I took a walk through the house and started asking myself the What If? question as I went room to room. We no longer have a land line phone. My cell is older and is sometimes tempermental with battery life. What if somebody were hurt or the house was on fire during a storm and we couldn't call for help. I solved that problem. Pelenaka is a weather watcher to the extreme. She got a new Eaton weather radio for christmas. It features a USB charging port. Then I went and bought a universal phone charging kit that works off usb power. Now we can charge our phones or my stepdaughters ipods with the solar panel or crank on the radio. Last week one of my coworkers informed me, our store was closing out little power inverters that plug into a cars cigarette lighter. 90 watts of 120V AC current. Enough to charge the laptops, or even power small power tools or a sump pump. It too has a USB power port. I bought the last one for less than five bucks.
Yesterday at a local gun show, I picked up half a dozen P38 can openers. alot of what we store foodwise is in cans. It used to be, you bought a hand operated can opener and you were still using it ten years later. Now they are made in china and it seems we buy three or four a year. The P38's will be around in twenty if we don't lose them. That's the bad thing about thier size. Easy to lose. The good thing about thier size. There is one on every persons key ring that lives in this house.
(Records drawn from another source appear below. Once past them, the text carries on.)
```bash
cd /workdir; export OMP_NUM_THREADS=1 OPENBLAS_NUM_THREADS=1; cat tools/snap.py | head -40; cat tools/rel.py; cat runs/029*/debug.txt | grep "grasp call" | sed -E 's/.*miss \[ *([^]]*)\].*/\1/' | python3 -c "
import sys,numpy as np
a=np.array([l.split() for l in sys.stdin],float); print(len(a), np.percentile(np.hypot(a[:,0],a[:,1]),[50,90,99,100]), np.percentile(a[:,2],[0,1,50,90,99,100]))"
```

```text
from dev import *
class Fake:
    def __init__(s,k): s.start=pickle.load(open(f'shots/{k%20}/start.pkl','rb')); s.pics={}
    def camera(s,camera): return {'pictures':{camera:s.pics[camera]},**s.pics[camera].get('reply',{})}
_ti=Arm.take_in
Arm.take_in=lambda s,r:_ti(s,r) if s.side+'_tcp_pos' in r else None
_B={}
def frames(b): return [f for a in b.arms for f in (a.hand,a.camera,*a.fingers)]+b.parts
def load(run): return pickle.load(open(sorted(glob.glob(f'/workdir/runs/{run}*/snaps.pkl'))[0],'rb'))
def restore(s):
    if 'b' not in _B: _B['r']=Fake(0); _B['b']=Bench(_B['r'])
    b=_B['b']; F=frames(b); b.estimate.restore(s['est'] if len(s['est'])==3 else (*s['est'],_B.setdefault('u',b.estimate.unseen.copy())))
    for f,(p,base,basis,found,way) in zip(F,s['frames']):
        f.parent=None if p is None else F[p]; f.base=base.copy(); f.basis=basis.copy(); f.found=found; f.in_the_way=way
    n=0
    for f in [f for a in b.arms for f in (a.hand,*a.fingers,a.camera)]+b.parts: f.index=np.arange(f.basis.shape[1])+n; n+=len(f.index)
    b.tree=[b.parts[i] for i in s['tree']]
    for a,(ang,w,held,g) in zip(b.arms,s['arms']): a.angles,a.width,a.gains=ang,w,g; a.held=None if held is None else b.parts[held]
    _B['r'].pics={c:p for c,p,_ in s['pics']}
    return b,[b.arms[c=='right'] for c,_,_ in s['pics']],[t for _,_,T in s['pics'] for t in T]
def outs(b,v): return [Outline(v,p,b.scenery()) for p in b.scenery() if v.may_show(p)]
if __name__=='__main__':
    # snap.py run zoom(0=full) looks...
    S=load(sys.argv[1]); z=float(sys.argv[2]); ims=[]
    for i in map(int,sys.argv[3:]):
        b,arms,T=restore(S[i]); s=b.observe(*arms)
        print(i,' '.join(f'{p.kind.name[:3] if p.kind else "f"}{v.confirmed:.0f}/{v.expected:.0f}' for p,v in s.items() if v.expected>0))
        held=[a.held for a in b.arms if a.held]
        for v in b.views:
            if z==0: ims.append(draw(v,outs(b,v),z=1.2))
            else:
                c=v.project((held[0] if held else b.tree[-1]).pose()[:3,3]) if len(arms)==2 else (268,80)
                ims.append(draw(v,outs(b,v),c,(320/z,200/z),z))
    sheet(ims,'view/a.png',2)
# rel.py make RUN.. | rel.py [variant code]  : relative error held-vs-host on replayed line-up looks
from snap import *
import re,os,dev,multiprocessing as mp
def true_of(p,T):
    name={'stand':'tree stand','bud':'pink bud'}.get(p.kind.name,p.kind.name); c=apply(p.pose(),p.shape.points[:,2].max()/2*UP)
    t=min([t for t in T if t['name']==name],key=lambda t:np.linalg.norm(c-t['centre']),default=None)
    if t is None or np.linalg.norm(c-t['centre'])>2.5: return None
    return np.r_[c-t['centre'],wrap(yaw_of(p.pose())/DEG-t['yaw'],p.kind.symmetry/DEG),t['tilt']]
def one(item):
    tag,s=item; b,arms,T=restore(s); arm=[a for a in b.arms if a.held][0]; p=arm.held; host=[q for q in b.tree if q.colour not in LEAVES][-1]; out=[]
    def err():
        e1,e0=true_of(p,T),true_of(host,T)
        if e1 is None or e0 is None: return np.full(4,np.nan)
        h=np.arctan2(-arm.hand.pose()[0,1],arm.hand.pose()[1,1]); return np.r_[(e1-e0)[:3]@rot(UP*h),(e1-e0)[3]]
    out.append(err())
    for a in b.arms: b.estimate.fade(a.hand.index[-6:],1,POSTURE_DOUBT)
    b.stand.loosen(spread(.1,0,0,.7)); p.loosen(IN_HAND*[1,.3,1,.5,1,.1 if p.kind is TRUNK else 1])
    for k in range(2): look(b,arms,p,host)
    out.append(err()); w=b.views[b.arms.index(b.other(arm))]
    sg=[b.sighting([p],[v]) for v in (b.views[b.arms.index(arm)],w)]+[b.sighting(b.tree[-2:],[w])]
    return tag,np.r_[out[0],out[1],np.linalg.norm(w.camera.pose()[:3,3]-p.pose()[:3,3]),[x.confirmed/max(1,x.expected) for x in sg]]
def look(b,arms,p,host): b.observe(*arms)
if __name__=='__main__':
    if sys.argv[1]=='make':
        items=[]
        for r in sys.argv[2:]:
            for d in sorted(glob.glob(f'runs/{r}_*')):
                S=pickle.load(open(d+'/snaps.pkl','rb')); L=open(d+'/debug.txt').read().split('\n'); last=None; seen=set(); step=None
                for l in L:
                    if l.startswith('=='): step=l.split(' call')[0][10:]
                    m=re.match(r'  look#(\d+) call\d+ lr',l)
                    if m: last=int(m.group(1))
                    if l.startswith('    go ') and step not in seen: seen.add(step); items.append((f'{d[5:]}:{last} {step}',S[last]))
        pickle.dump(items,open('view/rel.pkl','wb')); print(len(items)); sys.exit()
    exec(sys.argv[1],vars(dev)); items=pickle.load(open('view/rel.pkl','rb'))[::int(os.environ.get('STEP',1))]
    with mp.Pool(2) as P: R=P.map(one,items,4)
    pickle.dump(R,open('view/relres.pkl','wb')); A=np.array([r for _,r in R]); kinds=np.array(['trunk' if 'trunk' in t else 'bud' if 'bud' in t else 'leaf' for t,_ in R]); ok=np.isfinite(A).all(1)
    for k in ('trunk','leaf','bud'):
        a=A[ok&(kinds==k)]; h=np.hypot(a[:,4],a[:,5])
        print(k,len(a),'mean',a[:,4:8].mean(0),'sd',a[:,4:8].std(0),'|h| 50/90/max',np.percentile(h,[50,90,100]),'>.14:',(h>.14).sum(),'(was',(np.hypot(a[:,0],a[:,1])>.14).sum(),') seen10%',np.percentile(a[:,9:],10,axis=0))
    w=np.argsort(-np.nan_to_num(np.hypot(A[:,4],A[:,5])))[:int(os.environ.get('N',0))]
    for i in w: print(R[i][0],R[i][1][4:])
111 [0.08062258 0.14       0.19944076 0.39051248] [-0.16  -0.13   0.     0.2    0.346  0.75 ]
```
My point to all this. We think to stockpile the firewood and the food. Shoot, we even have a full blown first aid kit we put together that even includes scalpels and sutures. However, we can't really call ourselves prepared until we've played out every possible scenario and prepared for those too. Tools aren't enough if we can't repair them when they fail. And they will fail right when we need them most.
Woods
So, Trump won. What's next?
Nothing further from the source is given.